В начале сентября состоялся первый процесс по бийскому делу. Следствие стремилось в ударные сроки выполнить пожелание высшего начальства. Для этого дело разделили на две группы и сосредоточились на пожарной подготовке первого показательного процесса. Судили 7 человек (Трубниковых, Панькина, Ченцова, Лукьянова, Филатова и Охотникова). Судя по некоторым невыясненным вопросам (например, о судьбе денег Трубниковых), следствие, готовя обвинение, скорее всего «рубило концы» и в спешке не очень заботилось о качестве расследования. Процесс продолжался три дня — с 5 по 7 сентября. Он проходил в клубе на 300 мест, на улицу выставили репродуктор.[690]

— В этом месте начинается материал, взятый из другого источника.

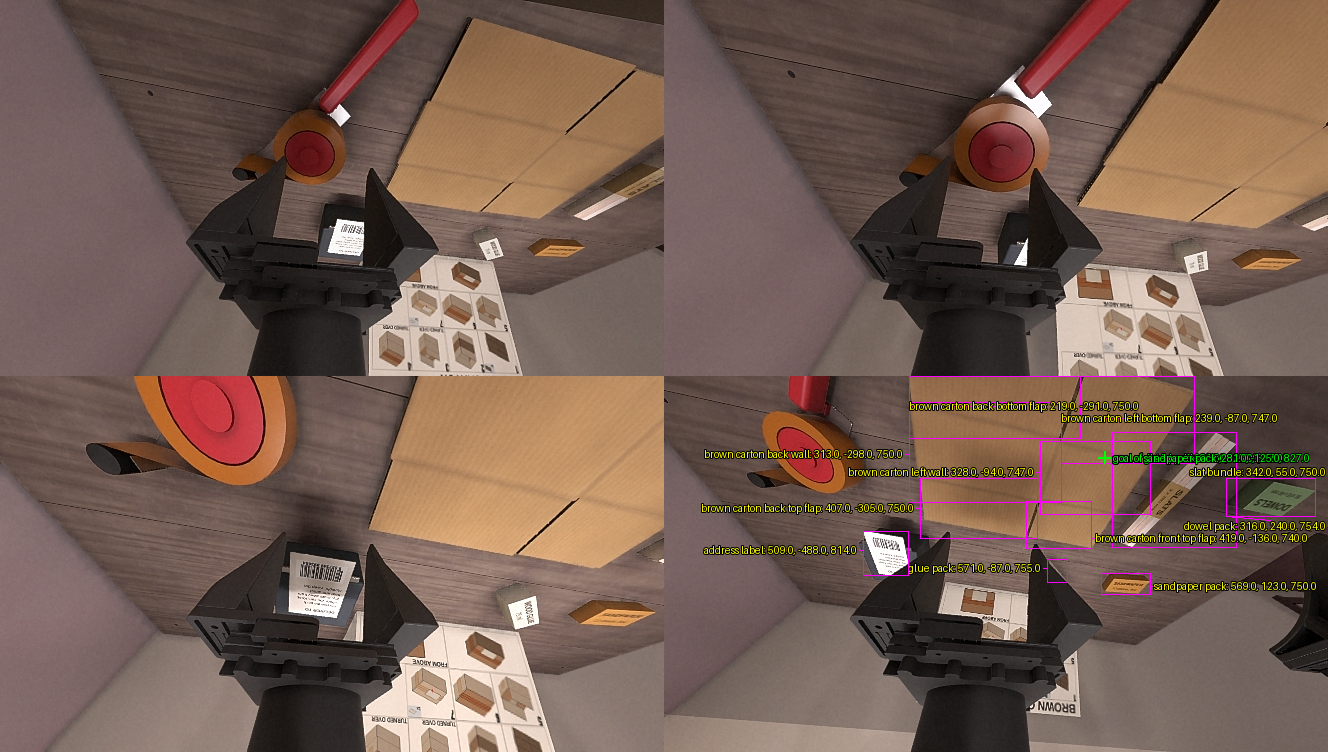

Спустя месяц (3–6 октября) состоялся суд над второй группой обвиняемых — Лисиным, Кукоевым, Мельниковым, Косых, Ляховым и Чернышевым.Три зачинщика беспорядков были приговорены к смертной казни (впоследствии мера наказания снижена), остальные к очень длительным срокам заключения (в основном от 12 до 15 лет лишения свободы). Местные начальники, должностные нарушения и упущения которых создали в Бийске обстановку, благоприятную для возникновения массовых беспорядков, отделались легким испугом. В большинстве случаев дело ограничилось партийными выговорами. И только один человек — заместитель начальника городского отдела милиции — был снят с работы «за проявленную нерешительность в ликвидации беспорядков и за необеспечение борьбы с нарушителями порядка».[691]
Глава 13
Феномен Новочеркасска
Социальный и политический контекст волнений в Новочеркасске
«Коммунистическая» версия событий в Новочеркасске, самого значительного и известного стихийного народного выступления против власти в послевоенной истории СССР, проста и неубедительна: «хулиганствующие» и уголовные элементы, тайные и явные антисоветчики, пьяницы и маргиналы с помощью провокаций, угроз и принуждения сбили с правильного пути толпу несознательных рабочих и, несмотря на усилия «сознательных» — коммунистов, комсомольцев, дружинников и «передовиков», повели ее за собой против Советской власти. Эта безотказная схема, отработанная еще в первые годы режима для объяснения «необъяснимых» с точки зрения большевистских идеологических мифов выступлений народа против «своей» власти, в 1960-е гг. уже не казалась достаточно убедительной и идеологически эффективной даже самой коммунистической верхушке.
Размах событий был таким, что узнай о них (даже в официальной интерпретации) население всей страны, возмущенное обидным повышением цен 1962 г., и феномен Новочеркасска вполне мог превратиться в новочеркасский синдром. Известия о таких крупных волнениях обычно избавляют народ от ощущения бесперспективности любого выступления против режима (все равно, мол, никто не поддержит, вокруг кишат осведомители КГБ, которые тут же донесут и т. п.) и, будучи преданы гласности, способны стать вдохновляющим примером для недовольных. А если таких недовольных — целая страна (кому же нравится, когда зарплата снижается, а цены растут), то тогда предпочтительнее пренебречь возможным устрашающим эффектом от жестокого судилища над «зачинщиками» и сохранить события в тайне, сделав их как бы и «небывшими». Поэтому, несмотря на открытые показательные процессы над участниками волнений в Новочеркасске, информацию о событиях за пределы города постарались не выпускать, а городских жителей запугали настолько, что они вообще боялись откровенно обсуждать итоги судебной расправы над зачинщиками, опасаясь к тому же, что и сами «засветились» во время волнений. Все знали, что толпу фотографировали переодетые сотрудники КГБ и милиции (одного из них в первый день волнений рабочие расшифровали и избили).
В конечном счете, коммунистические правители в своем внутреннем «семейном» кругу удовлетворились довольно бесхитростной версией своей идеологической и юридической «обслуги», а для «внешнего употребления» предпочли ограничиться привычным молчанием. «Вожди» были не без основания уверены: чем дольше о событиях, подобных новочеркасским, ничего внятного население не узнает, тем дольше прослужит великий советский миф о «нерушимом единстве партии и народа». Одним словом, беспорядки в Новочеркасске, в отличие, например, от Кронштадтского мятежа или антоновщины, в советские учебники истории не попали. Лидеры страны подсознательно чувствовали, что расстрел безоружной толпы, требовавшей от Советской власти, как от какого-нибудь дореволюционного заводчика, хлеба и нормальной зарплаты, совсем не сулил им лавров великих политиков и борцов за дело рабочего класса.